メディア関係者や記者職の方にぜひおすすめしたいトレーニングです。記者(特に日本の)は何かと第三者であることと同時に「中立であること」に縛られがちです。でも、それが行きすぎて、逆に公平性をかいてしまったり、弱者や被害者をかえってないがしろにしてしまったりということがあるかと思います。そんな「中立」に悩まされた時に「自分の身の安全をしっかり確保しつつ、困っている人・助けたい人への適切な介入の仕方を学ぶ」というバイスタンダーの講座は、書き手として「何をどう語るべきか」という、自分なりの判断の軸を固める良いきっかけになりました。バイスタンダーの概念や「第三者の適切な介入の仕方は必ずある」ことを知ることは、取材へのスタンスを考えるきっかけになると思います。
三木 いずみさん
フリーランス記者
25年以上前、ある発表の場で外国人のメンバーが発言した時に日本語の発音が正確にできなくて、その言葉を発するたびに周りがクスクス笑うという場面にいたことがありました。その時私はとても腹が立ち、「あなたたちは外国に行って、同じように皆の前で話すことができるのか」と言いたい気持ちになりました。でも、できなかった。それは多分、周りから浮きたくなかったからだと思います。その当人は、そんなことを軽々と乗り越えて皆と仲良くしていました。でも、私は今でもその時のことを思い出すたびに、胸がチクッと痛みます。その日本語の言葉が何だったかもはっきりと覚えています。当時このワークショップを受けていたら、何か違ったかもしれません。「行動するためのバイスタンダー・トレーニング」は自分以外の誰かのため(だけ)ではなく、自分のためのトレーニングでもあると思います。
船山 和泉さん
大学教員/コーチ/茶道講師
日本社会では経済成長が鈍化し、少なからぬ国民が貧困層になり、自然災害も頻発し、政治は迷走したまま行き場のない社会へと変わりつつある。経済成長による幸せという幻想を保てなくなった今、本当の豊かな生き方(Well-Being)とは何かを考えさせる教育が求められている。大学教育の現場の片隅で学生たちの声を聞いていると、日常生活や人間関係におこるトラブルに過剰なほどの防衛・回避反応(その典型が「知らぬふり」)をとり、そうしたことしかできない自分自身にさらに苦しんでいることがわかってきた。
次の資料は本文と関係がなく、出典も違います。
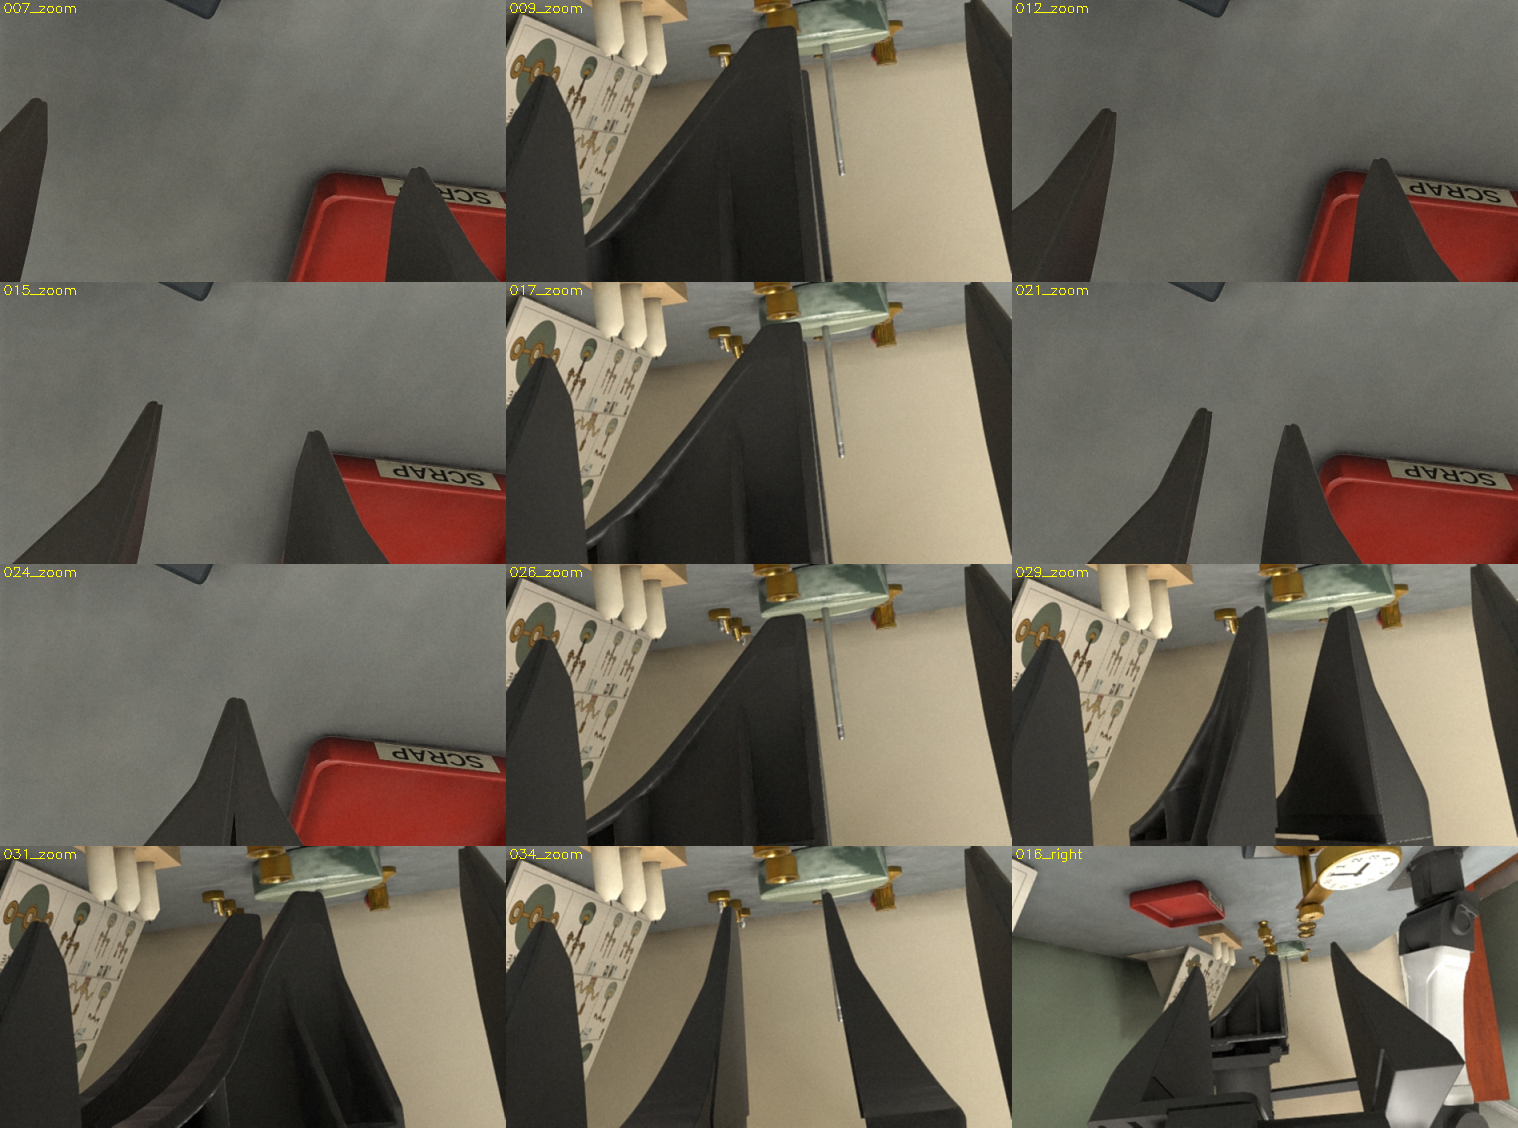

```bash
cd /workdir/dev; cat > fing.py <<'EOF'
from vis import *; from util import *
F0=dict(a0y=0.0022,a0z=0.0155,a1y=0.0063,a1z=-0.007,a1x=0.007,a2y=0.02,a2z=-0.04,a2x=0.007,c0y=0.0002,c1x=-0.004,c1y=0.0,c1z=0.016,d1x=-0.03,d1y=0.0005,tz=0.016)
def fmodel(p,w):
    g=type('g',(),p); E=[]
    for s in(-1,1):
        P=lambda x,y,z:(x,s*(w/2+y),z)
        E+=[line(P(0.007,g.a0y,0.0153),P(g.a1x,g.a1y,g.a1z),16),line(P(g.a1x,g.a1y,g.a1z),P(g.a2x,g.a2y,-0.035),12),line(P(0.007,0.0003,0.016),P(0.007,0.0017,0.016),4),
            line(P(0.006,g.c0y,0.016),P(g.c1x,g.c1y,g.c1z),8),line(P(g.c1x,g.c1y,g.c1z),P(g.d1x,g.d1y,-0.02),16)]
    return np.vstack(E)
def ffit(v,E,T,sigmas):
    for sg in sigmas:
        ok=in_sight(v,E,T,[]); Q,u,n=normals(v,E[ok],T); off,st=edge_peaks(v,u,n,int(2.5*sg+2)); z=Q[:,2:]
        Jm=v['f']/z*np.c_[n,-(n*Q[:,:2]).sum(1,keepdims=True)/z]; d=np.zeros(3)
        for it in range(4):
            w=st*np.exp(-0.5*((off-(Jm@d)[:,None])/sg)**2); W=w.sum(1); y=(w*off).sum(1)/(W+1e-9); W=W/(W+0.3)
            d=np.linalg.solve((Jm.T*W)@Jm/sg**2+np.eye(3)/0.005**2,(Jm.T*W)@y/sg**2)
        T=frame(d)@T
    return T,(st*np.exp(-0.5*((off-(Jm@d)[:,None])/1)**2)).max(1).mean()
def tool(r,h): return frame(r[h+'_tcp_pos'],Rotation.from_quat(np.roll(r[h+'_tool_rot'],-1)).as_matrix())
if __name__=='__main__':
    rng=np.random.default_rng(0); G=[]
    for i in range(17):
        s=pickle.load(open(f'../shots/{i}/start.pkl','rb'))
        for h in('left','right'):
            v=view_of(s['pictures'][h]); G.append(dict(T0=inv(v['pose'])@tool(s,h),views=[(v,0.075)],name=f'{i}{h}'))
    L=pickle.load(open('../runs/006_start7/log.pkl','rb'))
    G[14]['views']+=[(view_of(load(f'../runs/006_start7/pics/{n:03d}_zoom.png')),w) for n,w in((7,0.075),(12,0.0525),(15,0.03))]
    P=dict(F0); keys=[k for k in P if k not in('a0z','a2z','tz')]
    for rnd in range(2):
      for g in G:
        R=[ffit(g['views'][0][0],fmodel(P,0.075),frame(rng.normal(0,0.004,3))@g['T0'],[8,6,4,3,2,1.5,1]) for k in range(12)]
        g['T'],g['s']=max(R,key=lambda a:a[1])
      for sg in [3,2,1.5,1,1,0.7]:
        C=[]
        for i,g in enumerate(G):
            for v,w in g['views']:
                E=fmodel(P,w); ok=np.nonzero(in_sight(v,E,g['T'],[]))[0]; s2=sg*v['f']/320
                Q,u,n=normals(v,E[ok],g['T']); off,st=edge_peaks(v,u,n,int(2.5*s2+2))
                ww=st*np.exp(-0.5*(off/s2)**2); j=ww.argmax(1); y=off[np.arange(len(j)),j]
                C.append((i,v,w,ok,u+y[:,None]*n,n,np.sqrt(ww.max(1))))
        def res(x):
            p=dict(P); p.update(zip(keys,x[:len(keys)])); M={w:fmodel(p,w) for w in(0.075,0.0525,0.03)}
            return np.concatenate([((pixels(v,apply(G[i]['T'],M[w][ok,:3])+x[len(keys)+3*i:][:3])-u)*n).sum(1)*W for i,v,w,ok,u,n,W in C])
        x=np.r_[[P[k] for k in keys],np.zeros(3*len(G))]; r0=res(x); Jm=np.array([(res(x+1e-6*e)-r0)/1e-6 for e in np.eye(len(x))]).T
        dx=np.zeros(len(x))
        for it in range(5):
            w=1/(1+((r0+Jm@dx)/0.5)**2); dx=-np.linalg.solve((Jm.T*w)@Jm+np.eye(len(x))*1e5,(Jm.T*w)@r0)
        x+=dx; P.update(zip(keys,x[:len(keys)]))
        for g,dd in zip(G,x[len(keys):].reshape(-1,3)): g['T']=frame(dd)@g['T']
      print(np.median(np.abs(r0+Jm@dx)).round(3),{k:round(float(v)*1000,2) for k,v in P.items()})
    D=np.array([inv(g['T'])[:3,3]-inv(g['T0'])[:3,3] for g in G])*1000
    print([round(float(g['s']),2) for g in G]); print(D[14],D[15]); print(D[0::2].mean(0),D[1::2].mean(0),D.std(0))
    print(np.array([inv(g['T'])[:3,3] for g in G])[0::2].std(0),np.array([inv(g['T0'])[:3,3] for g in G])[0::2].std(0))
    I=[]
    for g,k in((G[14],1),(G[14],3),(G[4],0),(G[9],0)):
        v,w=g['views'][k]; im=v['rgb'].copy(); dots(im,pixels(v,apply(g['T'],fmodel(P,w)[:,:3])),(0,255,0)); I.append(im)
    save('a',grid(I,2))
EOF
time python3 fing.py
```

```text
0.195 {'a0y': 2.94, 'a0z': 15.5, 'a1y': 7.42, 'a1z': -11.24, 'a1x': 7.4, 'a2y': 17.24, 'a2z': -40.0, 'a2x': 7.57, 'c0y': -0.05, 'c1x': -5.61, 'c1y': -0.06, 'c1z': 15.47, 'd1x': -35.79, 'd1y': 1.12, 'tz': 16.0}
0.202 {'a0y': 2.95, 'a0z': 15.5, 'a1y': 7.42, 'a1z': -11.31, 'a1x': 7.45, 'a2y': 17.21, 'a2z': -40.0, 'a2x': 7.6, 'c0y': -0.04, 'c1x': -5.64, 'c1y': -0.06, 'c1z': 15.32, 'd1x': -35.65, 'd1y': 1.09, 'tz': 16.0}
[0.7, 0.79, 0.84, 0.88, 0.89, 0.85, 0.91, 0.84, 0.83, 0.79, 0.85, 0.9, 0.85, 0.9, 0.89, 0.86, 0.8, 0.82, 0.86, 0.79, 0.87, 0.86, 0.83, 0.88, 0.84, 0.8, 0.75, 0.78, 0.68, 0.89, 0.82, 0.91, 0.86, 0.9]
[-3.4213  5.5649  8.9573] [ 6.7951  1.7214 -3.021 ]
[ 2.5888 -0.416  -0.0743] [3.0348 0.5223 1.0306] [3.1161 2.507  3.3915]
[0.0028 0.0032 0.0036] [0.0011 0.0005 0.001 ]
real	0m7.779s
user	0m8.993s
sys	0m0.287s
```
このワークショップを受講して、この学びこそ、苦しみの最中にある学生らの心を癒し、前へ進む勇気を与えてくれるものだと確信した。人間関係に敏感になり、社会との接点が多くなる高校生から大学生ぐらいの世代においてこのトレーニングを体験する機会が多くなれば、日本はWell-Beingな社会へと歩み出せるようになるに違いない。
聞間 理さん
九州産業大学商学部教授
他人のために何ができるか。専門家ではない、ごく普通の一般人にはただ寄り添う、傍らに立つこと以外にできることはさほど多くはないと思う。ただ、そのためのノウハウを知っているかどうかは大きな違いになる。バイスタンダー・トレーニングではそんなことを感じた。その一方で挙げられた事例に似た場面に複数回遭遇した経験からは「危ない!」という一声が事態悪化を防いだのかもしれないという気づきも。黙っているのではなく、とりあえず、一声、一足。踏み出すための知恵と勇気を得られたと思う。
中川 寛子さん
株式会社東京情報堂 代表取締役
「あの人辛そう。助けてあげたい。でもどうしよう。私も怖いし」。そんな思いを持ったことがある方は沢山いますよね。思いがけず目撃者になる「差別」や「暴力」「ハラスメント」。日本は他人に手を貸す人が諸外国と比べて少ないそうですが、実はみんな知らないふりをしたいわけでななくて、やり方を知らないだけかもしれない。バイスタンダーとしての「あり方」を知り「介入方法」のパターンを知ることで、もう見て見ぬ振りをしなくて済むかもしれません。そんなことを学べるトレーニング。世界をもっと良きものに変えていける勇気と自信をもらえますよ。